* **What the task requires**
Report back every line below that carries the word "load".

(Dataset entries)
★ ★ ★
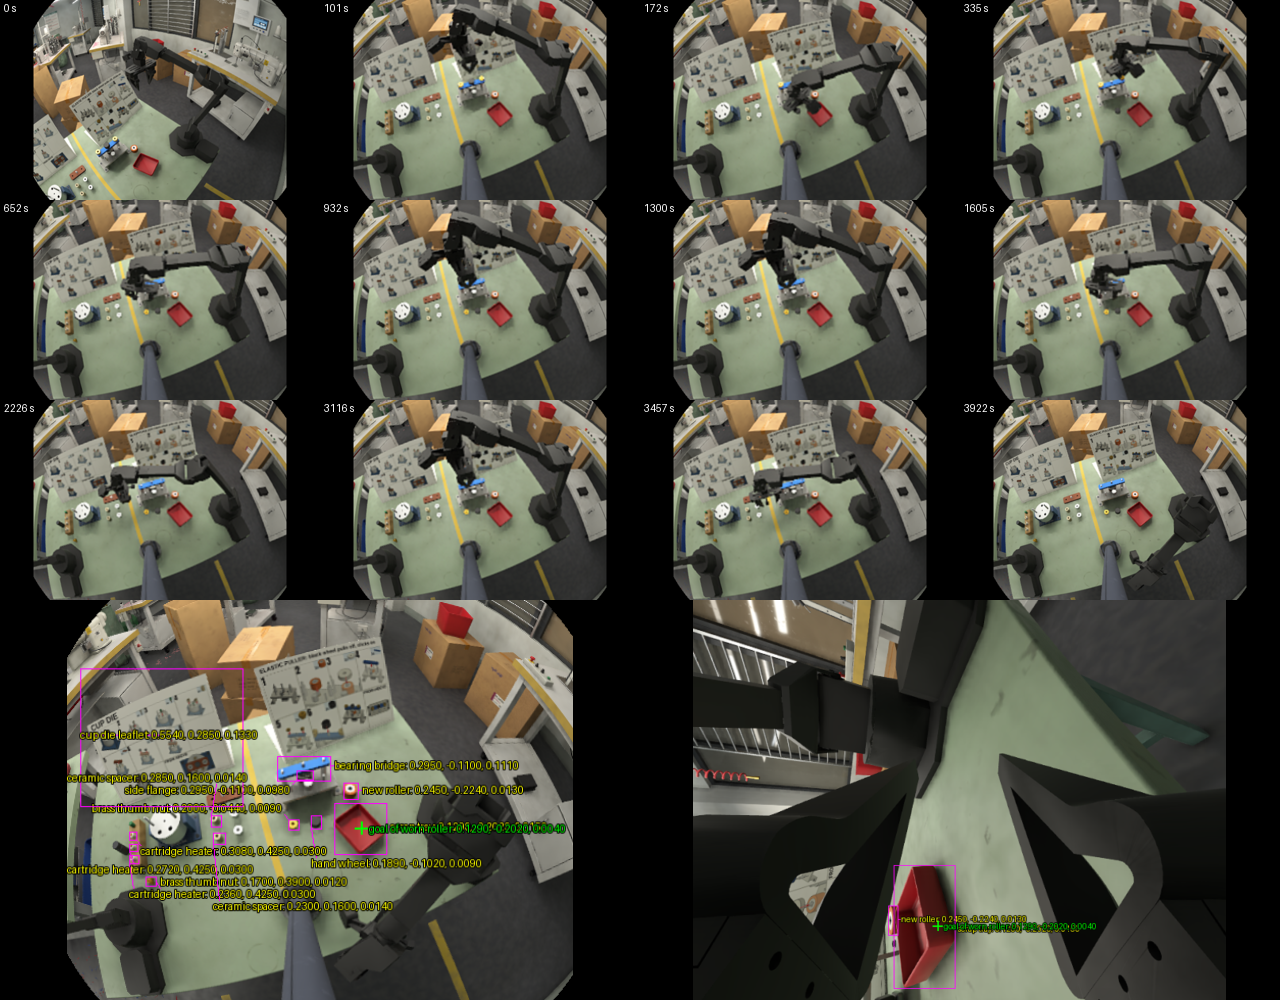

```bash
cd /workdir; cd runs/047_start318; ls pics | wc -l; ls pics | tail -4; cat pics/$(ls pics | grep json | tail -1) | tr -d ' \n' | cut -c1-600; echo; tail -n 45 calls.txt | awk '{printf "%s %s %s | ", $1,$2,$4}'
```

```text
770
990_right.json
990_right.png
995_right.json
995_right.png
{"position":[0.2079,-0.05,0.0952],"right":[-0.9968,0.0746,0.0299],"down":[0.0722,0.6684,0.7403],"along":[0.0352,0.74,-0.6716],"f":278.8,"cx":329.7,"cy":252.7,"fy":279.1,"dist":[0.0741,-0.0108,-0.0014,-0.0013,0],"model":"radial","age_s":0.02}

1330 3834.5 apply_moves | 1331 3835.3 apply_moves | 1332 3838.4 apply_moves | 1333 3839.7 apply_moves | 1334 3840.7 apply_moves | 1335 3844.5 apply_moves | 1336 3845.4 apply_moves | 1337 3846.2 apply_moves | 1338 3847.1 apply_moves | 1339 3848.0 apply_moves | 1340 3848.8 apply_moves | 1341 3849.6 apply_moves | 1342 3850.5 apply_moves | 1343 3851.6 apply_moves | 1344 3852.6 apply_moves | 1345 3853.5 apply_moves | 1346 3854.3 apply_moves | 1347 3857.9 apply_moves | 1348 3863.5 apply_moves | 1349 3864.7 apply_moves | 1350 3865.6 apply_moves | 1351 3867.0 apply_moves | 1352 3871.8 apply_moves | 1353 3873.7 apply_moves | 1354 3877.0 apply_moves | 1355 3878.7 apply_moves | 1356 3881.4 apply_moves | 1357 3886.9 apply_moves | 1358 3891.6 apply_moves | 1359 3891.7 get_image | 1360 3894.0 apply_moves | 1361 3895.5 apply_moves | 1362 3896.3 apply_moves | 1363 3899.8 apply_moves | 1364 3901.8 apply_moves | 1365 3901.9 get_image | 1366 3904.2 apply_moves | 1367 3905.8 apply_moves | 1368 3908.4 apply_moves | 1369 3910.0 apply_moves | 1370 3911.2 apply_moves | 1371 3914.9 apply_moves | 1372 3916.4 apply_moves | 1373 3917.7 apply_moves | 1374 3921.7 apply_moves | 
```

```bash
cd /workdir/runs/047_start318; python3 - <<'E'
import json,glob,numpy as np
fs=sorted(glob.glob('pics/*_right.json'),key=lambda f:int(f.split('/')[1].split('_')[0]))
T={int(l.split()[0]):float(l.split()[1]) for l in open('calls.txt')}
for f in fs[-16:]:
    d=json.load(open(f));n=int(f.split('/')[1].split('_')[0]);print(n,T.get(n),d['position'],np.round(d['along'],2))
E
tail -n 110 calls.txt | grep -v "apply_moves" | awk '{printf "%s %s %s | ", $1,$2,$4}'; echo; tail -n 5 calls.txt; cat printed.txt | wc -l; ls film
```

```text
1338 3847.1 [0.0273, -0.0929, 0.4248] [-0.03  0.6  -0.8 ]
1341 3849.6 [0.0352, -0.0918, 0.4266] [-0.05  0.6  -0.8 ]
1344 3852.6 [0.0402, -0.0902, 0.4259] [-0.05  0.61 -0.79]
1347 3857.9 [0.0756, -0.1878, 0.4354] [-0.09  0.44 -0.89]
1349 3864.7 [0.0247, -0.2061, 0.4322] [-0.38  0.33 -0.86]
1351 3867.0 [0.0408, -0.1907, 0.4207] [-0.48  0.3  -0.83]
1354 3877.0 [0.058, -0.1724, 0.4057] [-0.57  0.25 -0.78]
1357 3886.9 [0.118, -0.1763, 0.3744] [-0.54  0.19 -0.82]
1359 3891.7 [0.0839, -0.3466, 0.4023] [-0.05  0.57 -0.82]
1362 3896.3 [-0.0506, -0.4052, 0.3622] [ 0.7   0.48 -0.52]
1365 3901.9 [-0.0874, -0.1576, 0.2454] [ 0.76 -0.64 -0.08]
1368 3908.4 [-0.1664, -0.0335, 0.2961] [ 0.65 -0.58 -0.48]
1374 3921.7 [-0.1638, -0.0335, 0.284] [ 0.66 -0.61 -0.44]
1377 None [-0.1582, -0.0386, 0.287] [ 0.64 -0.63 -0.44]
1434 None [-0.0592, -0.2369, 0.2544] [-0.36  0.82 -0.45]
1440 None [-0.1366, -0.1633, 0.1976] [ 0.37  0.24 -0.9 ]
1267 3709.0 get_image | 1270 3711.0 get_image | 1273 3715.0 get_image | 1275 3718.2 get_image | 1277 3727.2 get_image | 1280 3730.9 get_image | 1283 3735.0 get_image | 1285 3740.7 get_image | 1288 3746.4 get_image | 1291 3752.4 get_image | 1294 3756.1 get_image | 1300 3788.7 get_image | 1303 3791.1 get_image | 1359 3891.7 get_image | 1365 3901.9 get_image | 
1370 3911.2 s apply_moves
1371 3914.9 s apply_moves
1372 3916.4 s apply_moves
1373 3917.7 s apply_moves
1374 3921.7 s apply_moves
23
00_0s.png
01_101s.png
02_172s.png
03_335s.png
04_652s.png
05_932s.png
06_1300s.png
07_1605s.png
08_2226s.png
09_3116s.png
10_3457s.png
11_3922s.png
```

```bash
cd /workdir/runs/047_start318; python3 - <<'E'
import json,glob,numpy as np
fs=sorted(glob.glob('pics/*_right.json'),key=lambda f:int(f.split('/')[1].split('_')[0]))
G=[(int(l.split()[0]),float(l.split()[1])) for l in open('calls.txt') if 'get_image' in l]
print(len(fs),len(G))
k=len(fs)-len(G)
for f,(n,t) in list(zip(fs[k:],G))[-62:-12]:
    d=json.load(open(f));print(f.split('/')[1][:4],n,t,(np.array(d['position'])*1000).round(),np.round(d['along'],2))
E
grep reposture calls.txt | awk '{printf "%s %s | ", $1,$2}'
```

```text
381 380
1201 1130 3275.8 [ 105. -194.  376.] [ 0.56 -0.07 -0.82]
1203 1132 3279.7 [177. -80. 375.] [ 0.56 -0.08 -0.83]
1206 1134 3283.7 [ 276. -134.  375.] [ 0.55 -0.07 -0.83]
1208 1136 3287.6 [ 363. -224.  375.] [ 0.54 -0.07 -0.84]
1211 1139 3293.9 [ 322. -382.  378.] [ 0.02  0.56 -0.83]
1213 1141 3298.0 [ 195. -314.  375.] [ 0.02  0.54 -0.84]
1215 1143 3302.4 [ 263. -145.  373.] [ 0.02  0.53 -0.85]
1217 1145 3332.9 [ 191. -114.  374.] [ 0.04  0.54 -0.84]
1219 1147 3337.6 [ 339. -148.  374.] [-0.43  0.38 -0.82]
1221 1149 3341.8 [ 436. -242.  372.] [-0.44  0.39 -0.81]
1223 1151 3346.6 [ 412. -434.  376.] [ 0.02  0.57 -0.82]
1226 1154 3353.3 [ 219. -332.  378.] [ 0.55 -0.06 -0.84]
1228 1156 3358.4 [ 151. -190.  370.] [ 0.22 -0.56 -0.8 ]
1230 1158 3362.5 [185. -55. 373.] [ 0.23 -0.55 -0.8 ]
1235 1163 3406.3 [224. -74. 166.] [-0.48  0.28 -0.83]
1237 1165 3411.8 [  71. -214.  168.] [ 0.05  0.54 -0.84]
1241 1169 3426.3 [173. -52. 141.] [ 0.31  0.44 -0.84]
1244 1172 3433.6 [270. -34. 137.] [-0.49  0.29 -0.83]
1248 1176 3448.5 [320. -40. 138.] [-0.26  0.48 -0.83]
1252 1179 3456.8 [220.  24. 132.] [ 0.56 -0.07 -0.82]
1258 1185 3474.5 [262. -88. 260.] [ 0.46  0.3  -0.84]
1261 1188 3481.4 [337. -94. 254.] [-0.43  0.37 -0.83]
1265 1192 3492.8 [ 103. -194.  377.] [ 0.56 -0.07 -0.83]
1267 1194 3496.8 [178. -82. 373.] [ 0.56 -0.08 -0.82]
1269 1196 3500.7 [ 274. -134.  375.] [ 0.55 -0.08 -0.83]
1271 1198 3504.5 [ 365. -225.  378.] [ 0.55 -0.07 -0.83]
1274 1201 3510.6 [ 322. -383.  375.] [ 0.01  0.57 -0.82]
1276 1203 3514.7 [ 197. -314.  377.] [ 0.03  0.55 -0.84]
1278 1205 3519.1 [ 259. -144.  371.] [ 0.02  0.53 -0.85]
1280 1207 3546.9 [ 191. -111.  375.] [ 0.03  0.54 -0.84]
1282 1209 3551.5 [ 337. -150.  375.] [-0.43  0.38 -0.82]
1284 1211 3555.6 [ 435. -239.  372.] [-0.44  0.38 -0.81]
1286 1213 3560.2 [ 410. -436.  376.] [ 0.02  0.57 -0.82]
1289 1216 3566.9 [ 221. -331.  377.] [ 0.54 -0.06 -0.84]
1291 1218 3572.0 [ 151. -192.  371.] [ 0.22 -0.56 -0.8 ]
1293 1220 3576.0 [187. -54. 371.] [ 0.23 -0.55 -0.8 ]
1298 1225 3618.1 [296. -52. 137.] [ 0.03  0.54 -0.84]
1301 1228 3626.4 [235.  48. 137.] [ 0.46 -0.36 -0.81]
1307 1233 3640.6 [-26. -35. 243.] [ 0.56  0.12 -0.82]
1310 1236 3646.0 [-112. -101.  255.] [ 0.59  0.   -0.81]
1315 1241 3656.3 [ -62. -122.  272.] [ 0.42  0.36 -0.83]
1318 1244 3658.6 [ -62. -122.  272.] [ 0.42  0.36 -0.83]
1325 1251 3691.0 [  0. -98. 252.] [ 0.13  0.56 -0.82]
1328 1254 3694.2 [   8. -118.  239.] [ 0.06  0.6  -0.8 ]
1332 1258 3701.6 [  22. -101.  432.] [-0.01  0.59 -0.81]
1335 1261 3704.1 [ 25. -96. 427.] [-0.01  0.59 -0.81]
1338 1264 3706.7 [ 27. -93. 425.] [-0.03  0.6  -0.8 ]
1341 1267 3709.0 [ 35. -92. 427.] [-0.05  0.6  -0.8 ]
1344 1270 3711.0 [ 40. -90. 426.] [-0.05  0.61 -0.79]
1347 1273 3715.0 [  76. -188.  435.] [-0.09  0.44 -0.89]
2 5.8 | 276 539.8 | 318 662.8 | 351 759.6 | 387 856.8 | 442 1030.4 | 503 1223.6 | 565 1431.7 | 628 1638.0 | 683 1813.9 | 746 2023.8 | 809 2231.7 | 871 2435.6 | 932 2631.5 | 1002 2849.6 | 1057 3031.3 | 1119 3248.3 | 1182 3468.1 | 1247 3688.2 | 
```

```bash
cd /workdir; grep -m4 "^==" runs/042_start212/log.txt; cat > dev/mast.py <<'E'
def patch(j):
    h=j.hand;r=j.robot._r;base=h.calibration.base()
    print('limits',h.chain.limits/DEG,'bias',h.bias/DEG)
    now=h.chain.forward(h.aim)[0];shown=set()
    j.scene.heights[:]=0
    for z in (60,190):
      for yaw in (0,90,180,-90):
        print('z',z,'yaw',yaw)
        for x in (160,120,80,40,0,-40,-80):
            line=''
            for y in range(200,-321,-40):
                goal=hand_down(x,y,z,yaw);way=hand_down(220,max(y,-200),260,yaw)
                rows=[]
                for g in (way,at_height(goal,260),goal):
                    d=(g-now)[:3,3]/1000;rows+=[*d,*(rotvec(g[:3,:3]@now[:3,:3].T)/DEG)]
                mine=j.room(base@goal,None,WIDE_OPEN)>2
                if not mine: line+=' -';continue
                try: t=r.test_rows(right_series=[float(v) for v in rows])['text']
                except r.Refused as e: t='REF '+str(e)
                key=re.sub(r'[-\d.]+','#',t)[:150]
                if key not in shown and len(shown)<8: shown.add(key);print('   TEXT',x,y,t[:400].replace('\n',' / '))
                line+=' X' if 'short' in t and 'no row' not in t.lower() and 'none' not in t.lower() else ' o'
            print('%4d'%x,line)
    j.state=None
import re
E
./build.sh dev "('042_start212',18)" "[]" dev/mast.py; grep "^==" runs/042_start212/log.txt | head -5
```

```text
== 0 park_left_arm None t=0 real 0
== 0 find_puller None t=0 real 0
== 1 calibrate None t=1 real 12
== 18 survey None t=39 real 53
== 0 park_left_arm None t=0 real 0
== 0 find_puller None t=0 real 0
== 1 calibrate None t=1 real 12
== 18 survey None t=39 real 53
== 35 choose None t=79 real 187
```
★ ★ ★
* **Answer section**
    d=json.load(open(f));n=int(f.split('/')[1].split('_')[0]);print(n,T.get(n),d['position'],np.round(d['along'],2))
    d=json.load(open(f));print(f.split('/')[1][:4],n,t,(np.array(d['position'])*1000).round(),np.round(d['along'],2))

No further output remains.